Spotlight shines on Palestinian collaborators
http://www.aljazeera.com/indepth/features/2014/02/spotlight-shines-palestinian-collaborators-201421611151157762.html
Spotlight shines on Palestinian collaborators
Spate of recent films addressing collaboration with Israeli agents has brought the issue out from the shadows.
Jonathan Cook, Al Jazeera, 17 Feb 2014
Jerusalem – Fadi al-Qatshan is one of the latest casualties of a war taking place in Gaza’s shadows, as Israel seeks ever more desperate ways to recruit collaborators while Hamas, the Islamic movement ruling Gaza, enforces tough counter-measures.
The 26-year-old graduate died in November. He was killed not by a bullet or in a missile strike, but when a simple piece of medical hardware – an implant in his heart – failed. His repeated requests to the Israeli authorities over more than a year to be allowed out of Gaza for medical treatment had gone unheeded.

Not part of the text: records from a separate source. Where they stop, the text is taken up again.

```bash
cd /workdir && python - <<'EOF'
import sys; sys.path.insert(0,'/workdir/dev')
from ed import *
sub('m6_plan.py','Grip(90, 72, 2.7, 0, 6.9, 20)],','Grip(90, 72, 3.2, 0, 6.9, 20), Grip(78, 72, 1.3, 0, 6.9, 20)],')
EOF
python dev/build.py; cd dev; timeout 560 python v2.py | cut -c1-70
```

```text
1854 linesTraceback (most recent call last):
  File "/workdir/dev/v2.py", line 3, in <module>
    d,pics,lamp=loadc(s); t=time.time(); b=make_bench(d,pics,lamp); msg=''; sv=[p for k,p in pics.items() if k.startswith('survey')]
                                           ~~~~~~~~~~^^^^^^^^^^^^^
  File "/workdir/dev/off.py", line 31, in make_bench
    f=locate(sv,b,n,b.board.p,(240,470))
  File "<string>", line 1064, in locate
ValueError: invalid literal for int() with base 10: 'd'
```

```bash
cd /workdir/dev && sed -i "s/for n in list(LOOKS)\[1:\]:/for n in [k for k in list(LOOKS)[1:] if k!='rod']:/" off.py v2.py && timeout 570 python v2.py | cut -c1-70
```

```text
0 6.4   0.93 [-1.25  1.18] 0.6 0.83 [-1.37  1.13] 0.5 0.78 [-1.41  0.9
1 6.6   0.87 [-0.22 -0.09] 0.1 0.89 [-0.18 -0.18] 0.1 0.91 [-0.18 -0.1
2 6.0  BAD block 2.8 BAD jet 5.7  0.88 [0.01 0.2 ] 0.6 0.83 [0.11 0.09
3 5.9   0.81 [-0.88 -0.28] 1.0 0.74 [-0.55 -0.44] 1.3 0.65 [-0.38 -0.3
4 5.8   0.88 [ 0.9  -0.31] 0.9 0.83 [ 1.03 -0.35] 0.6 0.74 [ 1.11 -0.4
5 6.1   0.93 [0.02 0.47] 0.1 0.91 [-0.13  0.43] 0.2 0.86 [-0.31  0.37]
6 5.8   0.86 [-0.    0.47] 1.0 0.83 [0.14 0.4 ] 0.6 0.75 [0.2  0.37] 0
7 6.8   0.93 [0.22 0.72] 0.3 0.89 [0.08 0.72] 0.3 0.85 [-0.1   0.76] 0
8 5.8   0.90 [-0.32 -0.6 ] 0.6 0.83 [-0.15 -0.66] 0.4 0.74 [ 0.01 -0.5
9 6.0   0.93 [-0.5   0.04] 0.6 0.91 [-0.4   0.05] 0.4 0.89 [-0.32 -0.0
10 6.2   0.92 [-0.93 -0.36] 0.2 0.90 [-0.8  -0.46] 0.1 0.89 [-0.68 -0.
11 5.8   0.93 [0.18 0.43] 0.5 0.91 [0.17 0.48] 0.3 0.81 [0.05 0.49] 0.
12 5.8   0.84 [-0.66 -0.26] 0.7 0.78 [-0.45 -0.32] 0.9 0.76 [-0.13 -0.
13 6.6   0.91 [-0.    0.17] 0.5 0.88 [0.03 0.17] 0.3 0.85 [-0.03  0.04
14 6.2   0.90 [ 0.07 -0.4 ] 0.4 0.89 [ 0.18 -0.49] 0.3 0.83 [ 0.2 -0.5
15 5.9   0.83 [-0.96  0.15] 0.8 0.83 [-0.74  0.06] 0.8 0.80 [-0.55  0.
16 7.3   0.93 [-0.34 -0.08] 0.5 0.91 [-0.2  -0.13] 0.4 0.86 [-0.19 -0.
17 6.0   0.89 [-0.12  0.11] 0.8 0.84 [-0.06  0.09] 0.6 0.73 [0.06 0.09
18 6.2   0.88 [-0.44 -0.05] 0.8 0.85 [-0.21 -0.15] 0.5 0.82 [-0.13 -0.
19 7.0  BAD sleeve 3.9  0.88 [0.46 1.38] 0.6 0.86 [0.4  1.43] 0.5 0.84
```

According to his family, Israeli security services knew his life was in danger but denied him a permit to attend a medical appointment at a hospital in East Jerusalem. Gaza’s own hospitals, in crisis after years of Israel’s blockade, warned him they could no longer help.
Following a request for a travel permit, his family says al-Qatshan received a call from someone identifying himself as from the Shin Bet, Israel’s intelligence service. Speaking in Arabic, the man said he knew the device in his heart “might explode any minute”. He was urged to “cooperate” in return for a permit.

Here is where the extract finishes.